Web Stories Saturday, February 24

Respondents to the CNBC Fed Survey see fewer interest rate cuts than the market’s aggressive outlook, with the central bank starting them later in the year than traders currently hope.

Just 9% see the Federal Reserve cutting rates in March. Fifty percent see a cut in May and only in June is there a majority of 70% predicting that rates go down. Futures markets, meanwhile, place a 37% probability on a March cut and around an 84% chance in May. And while futures markets have priced in between five and six rate reductions this year, survey respondents, on average, see just a bit more than three.

“There is little reason to expect a major slowdown in the economy so the Fed will likely not risk the gains in inflation it has made by easing prematurely,” wrote Joel Naroff, president of Naroff Economics, in response to the survey.

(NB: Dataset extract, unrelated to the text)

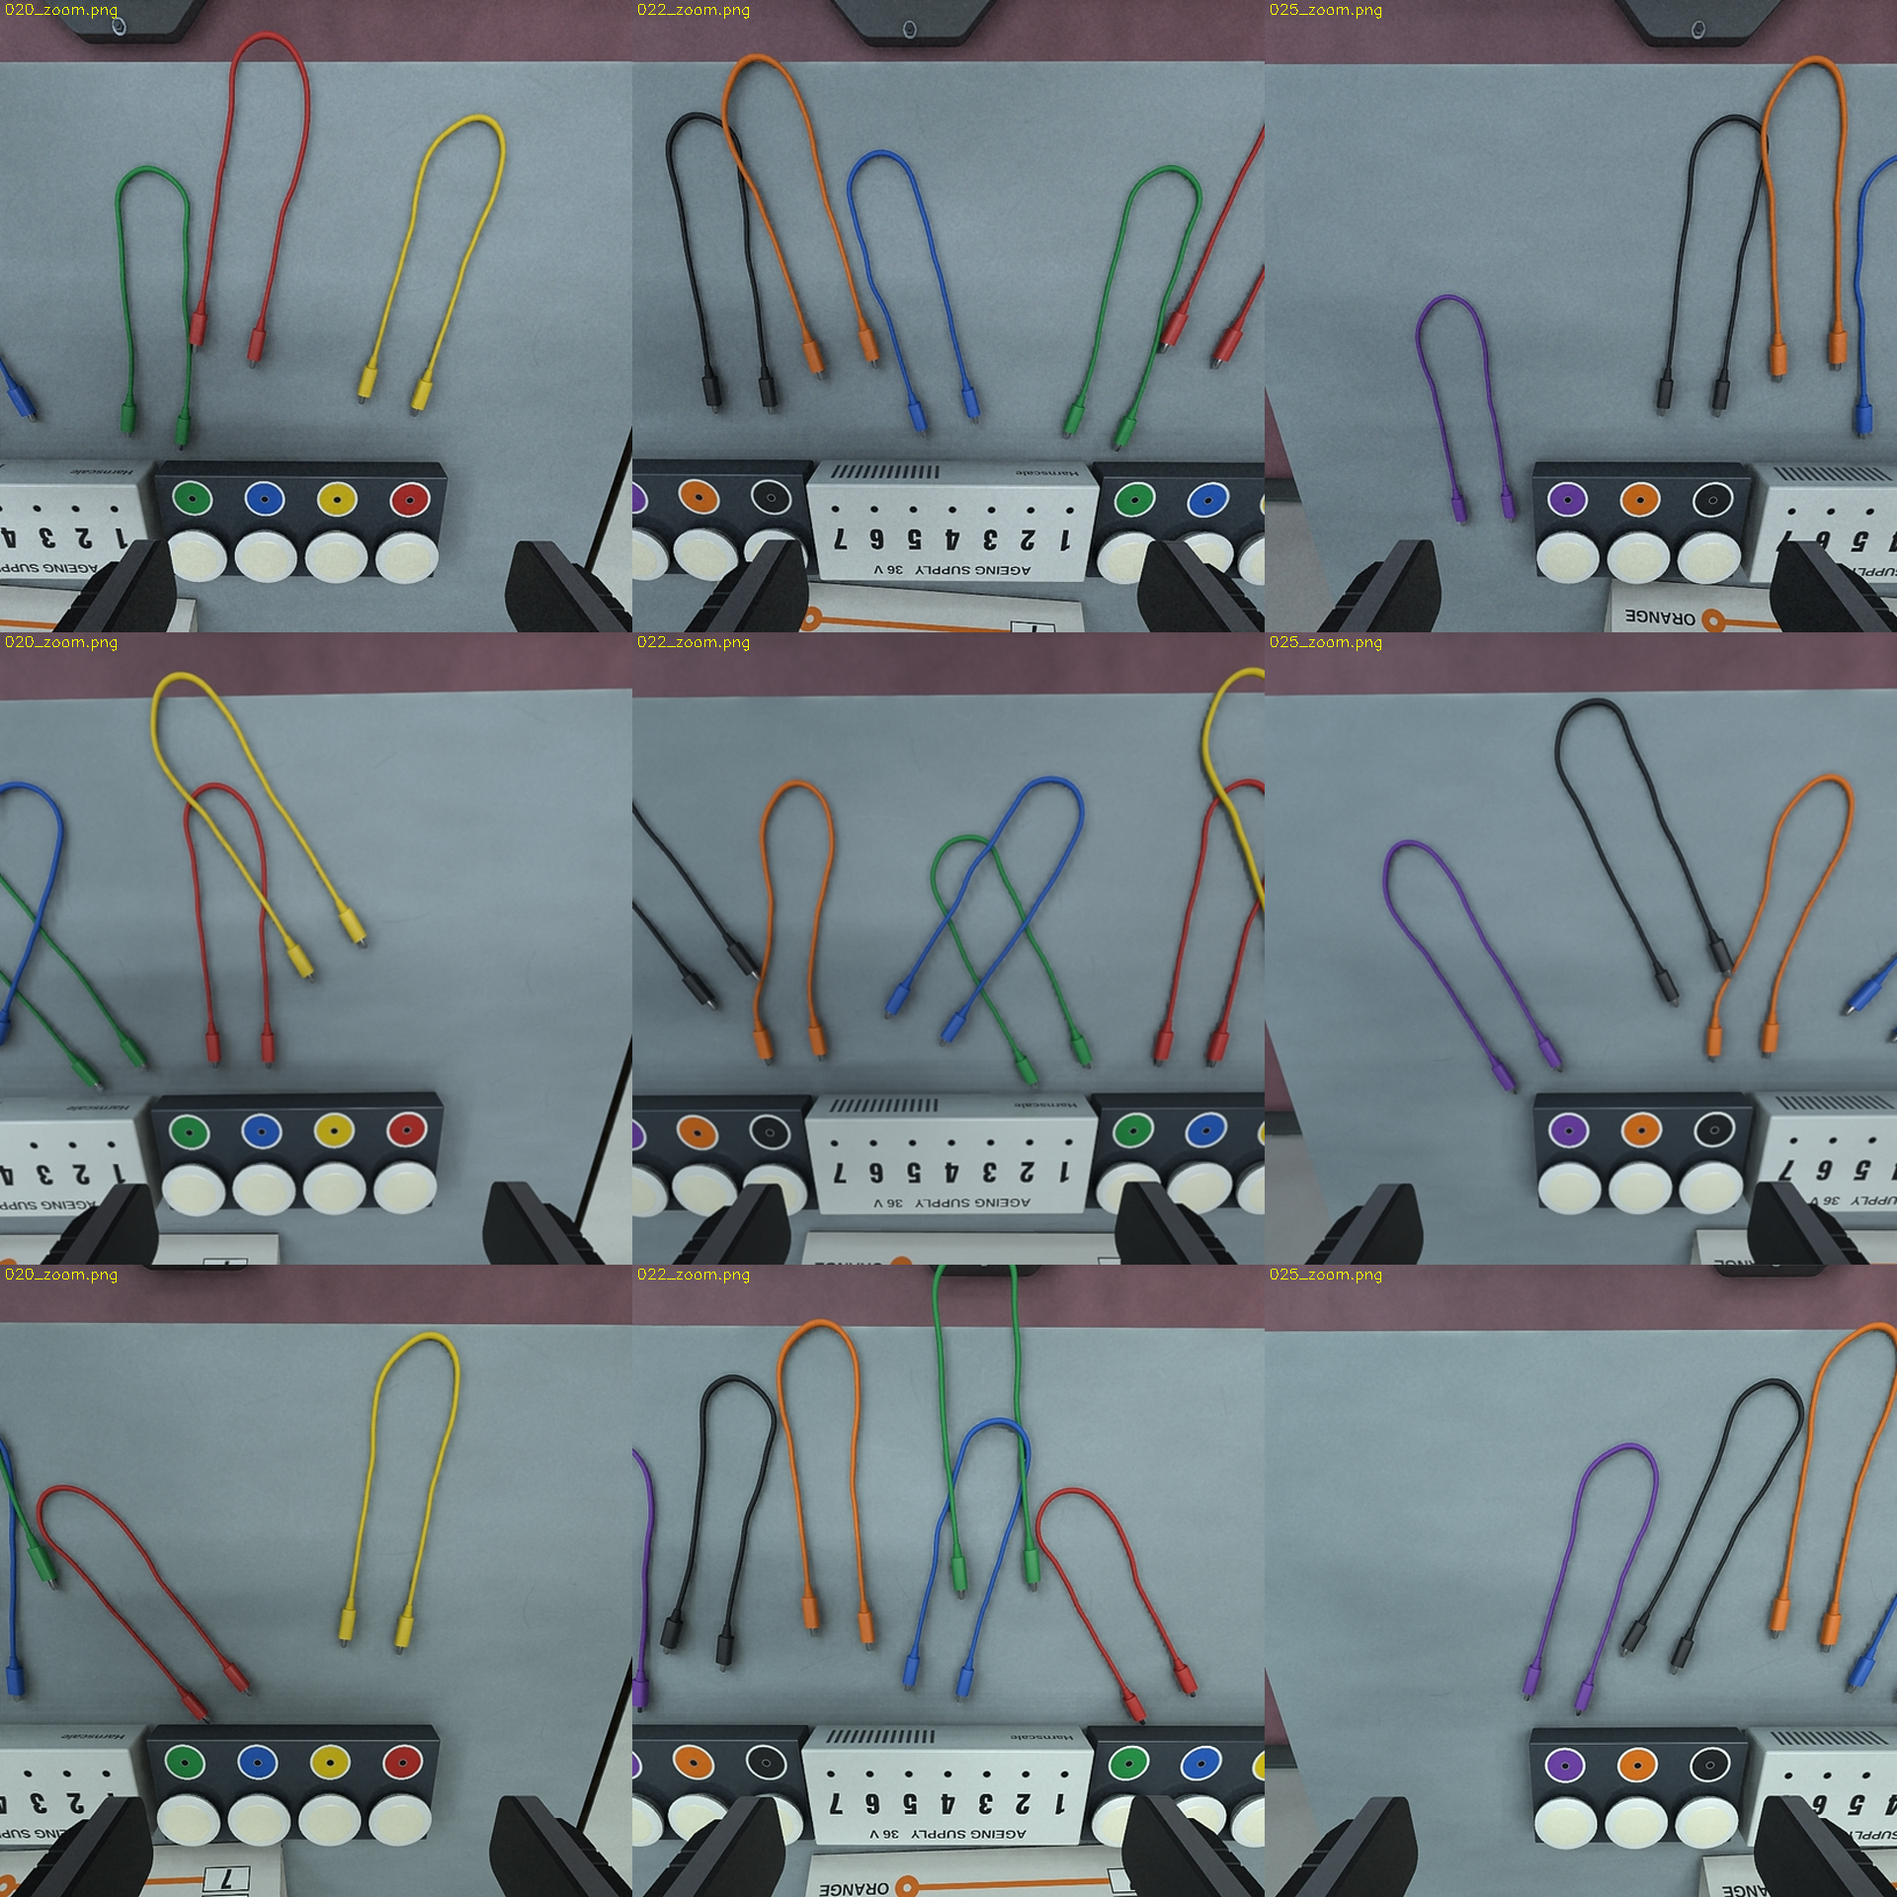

The Fed’s interest rate decision is Wednesday at 2 p.m. ET and will be followed by a news conference by Fed Chief Jerome Powell, where traders will parse his words for any indication on when the central bank may start to move.

It’s fairly typical for this group of Fed watchers to be more closely aligned with the central bank’s outlook than the market. The question remains of who has it right and how much it matters. By 2025, the market, the survey and the Fed forecasts all converge on a funds rate between 3.3% and 3.6%. The debate now is over how fast the Fed gets there.

“(Fed Chair Jay) Powell will push back against the market on what they are pricing in for cuts but still lean into a few,” predicts Peter Boockvar of Bleakley Financial Group. “(It’s a) tough balance because markets hear what they want to hear.”

Economic outlook

While respondents predict a cautious Fed, on balance they think it should be more aggressive: 56% say the bigger risk is that the Fed cuts too late while 44% say the risk is going too early.

The 25 respondents, including economists, strategists and fund managers, were less united on the risks around reducing the Fed’s $7.6 trillion balance sheet. They expect the reduction of the balance sheet — known as quantitative tightening — to end in November. The Fed is seen lowering its total reserves by another $1 trillion to $6.6 trillion and reducing bank reserves to $3 trillion from the current level of around $3.5 trillion.

At that level, bank reserves would be almost double where they were before the Fed started increasing its balance sheet to provide more stimulus to the economy. The central bank has said it wants to stop QT just above the level of what it calls “ample reserves.” Thirty-six percent of respondents say the bigger risk is that the Fed leaves the balance sheet too big, compared with 16% who say the risk is keeping the balance sheet too small. But 32% say neither is much of a risk and 12% say both risks are equal.

The CNBC survey shows forecasters still see a slowdown ahead, but one not nearly as severe as they misforecast a year ago. Last year, through at least the first half of the year, respondents predicted growth would slow below 1%, along with rising unemployment. Growth came in above 3% and unemployment barely budged.

This year, the average gross domestic product forecast is for GDP to slow to 1.3%, unemployment to rise six-tenths of a point to 4.3% while the headline consumer price index ends the year at 2.7%. But those averages hide a spectrum of views on the outlook.

“With the yield curve inverted since November 2022, leading economic indicators down 21 months in a row, and the M2 money supply declining year-over-year, I just can’t bring myself to abandon my recession forecast,” said Robert Fry, chief economist, Robert Fry Economics LLC. “But it is becoming apparent that, for various reasons, the U.S. economy is far less interest-sensitive than it used to be.”

But Mark Zandi of Moody’s Analytics writes in, “It is difficult not to be more upbeat about the economy’s prospects. And while there are downside threats, including the potential for various geopolitical hotspots to boil over and a contested presidential election, they feel increasingly less threatening.”